1 lb Blue box Barilla Penne Pasta
4 tablespoons unsalted butter
2 tablespoons all-purpose flour
3 cups whole milk
1 cup heavy cream
1 teaspoon kosher salt
1/2 teaspoon black pepper
3 cups shredded mozzarella cheese
1 cup parmesan cheese, divided
1 jar Barilla creamy genovese pesto
2 heads of broccoli, broken into florets
3 cups shredded rotisserie chicken

Instructions

1. Preheat oven to 375°F. Bring a large pot of salted water to a boil.
2. Over a medium heat In a large oven proof saucepan or dutch oven, melt unsalted butter and whisk in the all-purpose flour until well combined and cook for 30 seconds.

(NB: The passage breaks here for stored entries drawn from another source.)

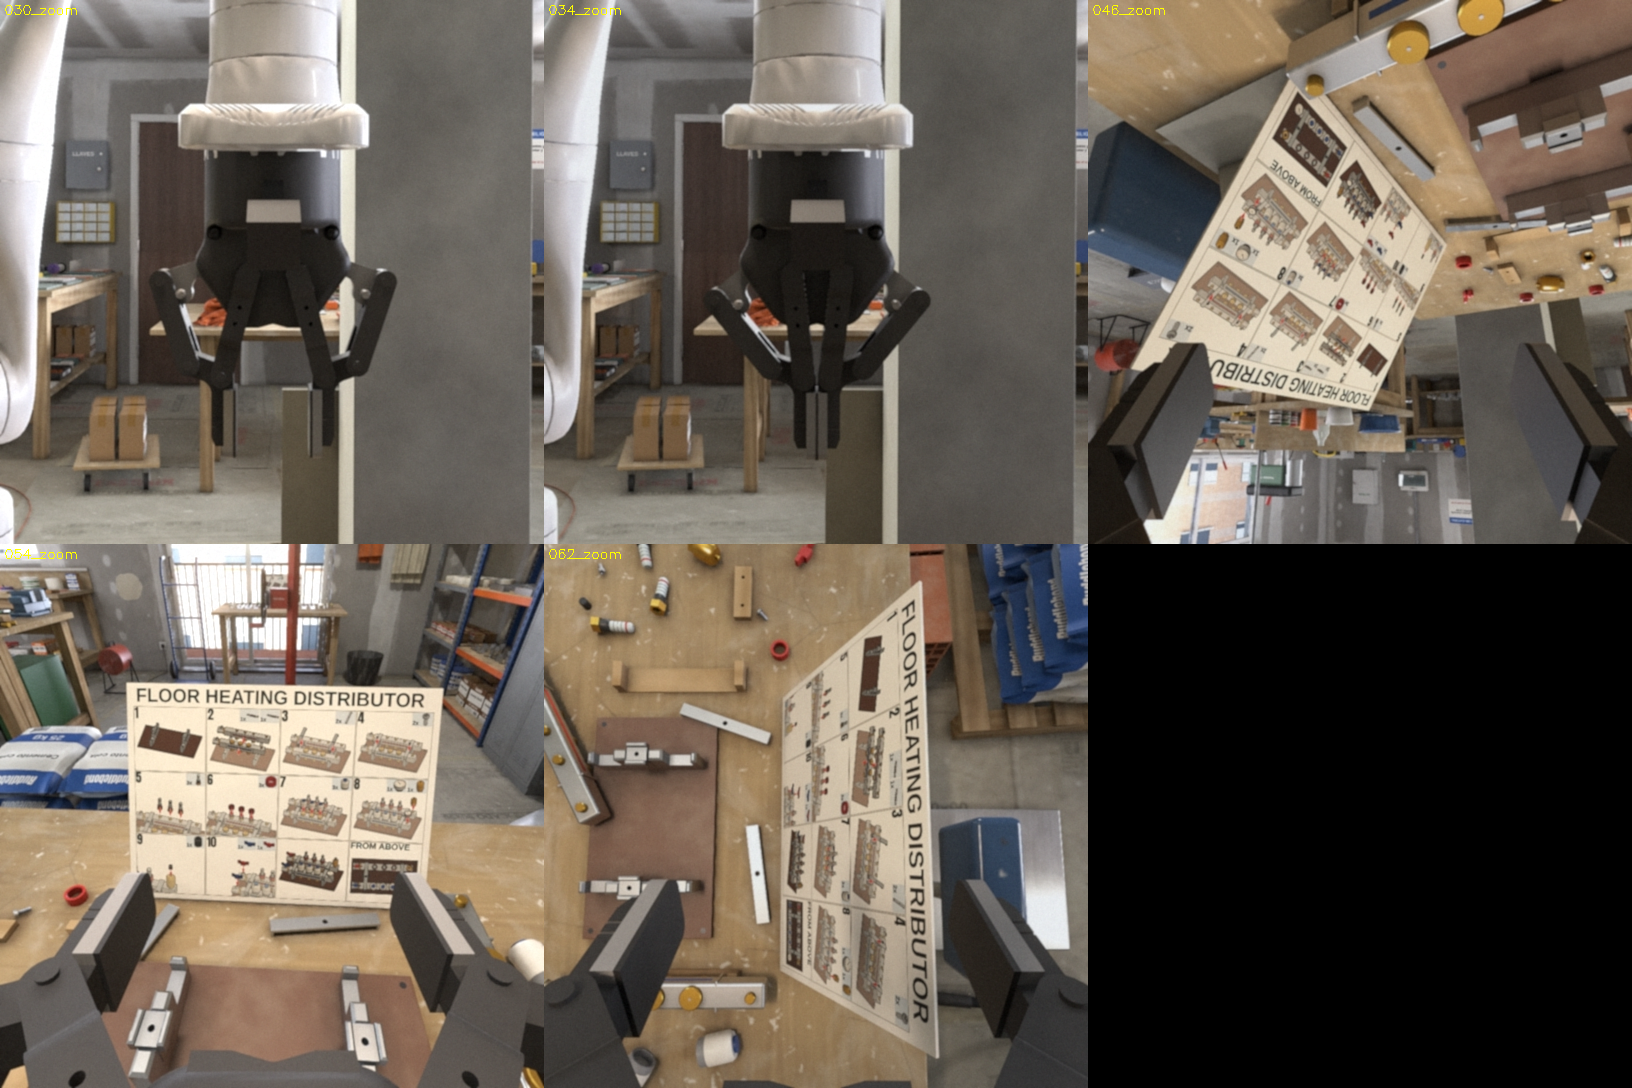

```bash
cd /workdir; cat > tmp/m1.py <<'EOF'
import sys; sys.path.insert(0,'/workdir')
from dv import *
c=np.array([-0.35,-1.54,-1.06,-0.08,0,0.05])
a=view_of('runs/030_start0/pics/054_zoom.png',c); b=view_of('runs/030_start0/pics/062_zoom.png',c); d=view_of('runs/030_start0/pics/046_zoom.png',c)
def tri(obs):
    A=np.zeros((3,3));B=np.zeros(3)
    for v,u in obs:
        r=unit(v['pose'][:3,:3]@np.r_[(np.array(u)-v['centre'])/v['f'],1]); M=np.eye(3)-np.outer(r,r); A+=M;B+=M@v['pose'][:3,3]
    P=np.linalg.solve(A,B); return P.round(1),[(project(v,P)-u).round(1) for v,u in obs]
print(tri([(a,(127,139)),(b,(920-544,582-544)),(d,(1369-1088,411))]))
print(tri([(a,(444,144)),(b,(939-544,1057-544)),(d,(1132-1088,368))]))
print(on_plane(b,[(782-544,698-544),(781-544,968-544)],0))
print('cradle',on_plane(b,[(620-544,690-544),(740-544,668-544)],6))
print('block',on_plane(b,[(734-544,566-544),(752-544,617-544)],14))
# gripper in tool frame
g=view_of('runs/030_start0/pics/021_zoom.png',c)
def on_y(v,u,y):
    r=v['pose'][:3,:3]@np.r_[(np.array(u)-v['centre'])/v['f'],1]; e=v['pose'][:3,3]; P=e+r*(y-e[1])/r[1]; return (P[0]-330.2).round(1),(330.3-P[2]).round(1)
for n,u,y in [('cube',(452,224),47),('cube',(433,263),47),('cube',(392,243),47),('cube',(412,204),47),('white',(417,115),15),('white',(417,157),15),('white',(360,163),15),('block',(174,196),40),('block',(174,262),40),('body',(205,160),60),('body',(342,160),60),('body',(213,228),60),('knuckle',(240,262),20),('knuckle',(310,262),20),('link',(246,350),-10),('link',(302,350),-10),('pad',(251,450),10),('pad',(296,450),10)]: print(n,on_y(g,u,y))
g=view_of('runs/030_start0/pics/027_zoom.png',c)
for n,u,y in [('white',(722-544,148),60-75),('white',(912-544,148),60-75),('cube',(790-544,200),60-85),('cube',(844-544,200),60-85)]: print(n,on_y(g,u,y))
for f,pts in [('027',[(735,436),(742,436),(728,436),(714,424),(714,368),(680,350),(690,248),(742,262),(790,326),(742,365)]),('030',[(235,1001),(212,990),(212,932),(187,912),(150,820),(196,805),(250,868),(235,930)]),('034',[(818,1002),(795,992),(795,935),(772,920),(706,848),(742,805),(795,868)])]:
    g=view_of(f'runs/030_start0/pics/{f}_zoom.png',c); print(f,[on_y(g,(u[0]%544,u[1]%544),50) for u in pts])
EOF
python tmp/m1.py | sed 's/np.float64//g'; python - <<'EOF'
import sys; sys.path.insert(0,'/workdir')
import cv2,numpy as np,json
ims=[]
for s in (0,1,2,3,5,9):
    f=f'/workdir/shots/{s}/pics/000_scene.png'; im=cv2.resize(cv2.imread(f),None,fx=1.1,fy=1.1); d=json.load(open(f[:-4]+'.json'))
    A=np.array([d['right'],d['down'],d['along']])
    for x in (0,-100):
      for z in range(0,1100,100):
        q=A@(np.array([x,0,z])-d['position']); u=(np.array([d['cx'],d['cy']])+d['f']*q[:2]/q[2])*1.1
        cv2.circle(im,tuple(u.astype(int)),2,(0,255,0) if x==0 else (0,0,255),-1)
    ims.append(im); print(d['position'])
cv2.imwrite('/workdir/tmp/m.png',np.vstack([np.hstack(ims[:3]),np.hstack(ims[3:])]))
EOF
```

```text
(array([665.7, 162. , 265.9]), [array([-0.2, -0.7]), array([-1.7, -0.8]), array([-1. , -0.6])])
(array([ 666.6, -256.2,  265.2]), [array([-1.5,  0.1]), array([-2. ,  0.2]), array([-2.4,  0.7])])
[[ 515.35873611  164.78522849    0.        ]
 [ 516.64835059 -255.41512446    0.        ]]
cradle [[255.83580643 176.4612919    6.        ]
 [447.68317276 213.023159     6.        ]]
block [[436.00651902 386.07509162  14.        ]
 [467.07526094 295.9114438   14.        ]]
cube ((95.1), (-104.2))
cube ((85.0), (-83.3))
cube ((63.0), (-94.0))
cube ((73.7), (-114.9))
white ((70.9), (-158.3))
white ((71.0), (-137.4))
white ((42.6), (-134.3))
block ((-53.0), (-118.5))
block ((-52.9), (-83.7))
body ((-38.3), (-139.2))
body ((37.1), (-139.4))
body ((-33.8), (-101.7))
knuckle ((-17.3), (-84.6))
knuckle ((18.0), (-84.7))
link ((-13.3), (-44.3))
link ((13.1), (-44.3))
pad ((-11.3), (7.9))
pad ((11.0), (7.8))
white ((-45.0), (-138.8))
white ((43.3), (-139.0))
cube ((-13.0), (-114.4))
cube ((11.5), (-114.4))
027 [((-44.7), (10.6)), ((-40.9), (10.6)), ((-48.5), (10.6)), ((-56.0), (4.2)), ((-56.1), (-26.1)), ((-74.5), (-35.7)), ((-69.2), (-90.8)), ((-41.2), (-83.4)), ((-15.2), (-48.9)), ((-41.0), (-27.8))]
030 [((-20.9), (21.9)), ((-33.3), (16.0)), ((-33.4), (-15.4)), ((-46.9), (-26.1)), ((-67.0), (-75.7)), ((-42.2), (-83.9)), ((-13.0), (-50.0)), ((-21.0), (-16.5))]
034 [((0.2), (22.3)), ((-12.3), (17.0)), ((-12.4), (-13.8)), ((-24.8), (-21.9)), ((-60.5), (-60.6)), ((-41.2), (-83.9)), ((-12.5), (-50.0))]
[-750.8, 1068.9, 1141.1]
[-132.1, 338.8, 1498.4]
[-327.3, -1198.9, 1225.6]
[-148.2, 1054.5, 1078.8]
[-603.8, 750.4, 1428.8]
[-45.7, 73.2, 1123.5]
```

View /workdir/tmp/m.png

3. Whisk in the milk and cream and simmer until the mixture starts to thicken, 2-3 minutes. Season with salt and pepper.
4. Drop the pasta and cook to al dente according to the box instructions.
5. Reduce heat to low and stir in mozzarella cheese and half of the parmesan and cook until all the cheeses have melted 2-3 minutes.
6. Whisk in the jar of pesto, stir in the broccoli, and finally the chicken. Top with the remaining parmesan and bake for 20 minutes and broil for 2-3 minutes to achieve a nice brown topping. Enjoy!